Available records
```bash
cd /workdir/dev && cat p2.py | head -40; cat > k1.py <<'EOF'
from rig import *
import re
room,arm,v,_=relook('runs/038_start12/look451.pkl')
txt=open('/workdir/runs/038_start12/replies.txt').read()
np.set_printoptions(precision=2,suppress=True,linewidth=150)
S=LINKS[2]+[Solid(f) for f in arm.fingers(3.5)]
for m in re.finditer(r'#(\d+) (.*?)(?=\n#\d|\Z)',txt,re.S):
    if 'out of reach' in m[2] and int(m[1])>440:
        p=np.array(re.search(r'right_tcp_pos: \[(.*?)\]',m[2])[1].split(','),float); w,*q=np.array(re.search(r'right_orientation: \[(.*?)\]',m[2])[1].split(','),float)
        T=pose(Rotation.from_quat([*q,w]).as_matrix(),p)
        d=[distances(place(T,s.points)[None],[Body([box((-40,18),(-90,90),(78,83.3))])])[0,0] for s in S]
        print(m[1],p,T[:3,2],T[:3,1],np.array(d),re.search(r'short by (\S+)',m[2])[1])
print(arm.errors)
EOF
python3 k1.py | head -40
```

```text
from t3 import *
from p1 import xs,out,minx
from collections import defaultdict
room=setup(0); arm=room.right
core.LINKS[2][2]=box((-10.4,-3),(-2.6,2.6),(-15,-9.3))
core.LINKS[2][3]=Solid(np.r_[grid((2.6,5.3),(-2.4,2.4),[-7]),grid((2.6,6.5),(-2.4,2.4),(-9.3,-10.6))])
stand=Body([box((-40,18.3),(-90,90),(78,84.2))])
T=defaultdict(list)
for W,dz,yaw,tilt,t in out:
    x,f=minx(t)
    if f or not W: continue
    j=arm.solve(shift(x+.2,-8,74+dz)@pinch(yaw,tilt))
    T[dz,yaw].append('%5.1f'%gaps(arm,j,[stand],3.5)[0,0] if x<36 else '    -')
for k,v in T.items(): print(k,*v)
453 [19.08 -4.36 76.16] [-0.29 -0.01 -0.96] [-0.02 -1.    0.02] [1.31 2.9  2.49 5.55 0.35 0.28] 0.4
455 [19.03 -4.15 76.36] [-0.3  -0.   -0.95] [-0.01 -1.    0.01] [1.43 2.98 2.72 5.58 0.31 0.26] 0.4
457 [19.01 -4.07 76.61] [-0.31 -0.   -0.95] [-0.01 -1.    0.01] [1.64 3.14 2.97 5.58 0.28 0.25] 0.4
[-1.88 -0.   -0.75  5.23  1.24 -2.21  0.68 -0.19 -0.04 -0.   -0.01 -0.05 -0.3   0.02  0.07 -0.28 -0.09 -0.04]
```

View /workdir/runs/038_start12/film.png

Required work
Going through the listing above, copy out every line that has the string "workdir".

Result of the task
cd /workdir/dev && cat p2.py | head -40; cat > k1.py <<'EOF'
txt=open('/workdir/runs/038_start12/replies.txt').read()
View /workdir/runs/038_start12/film.png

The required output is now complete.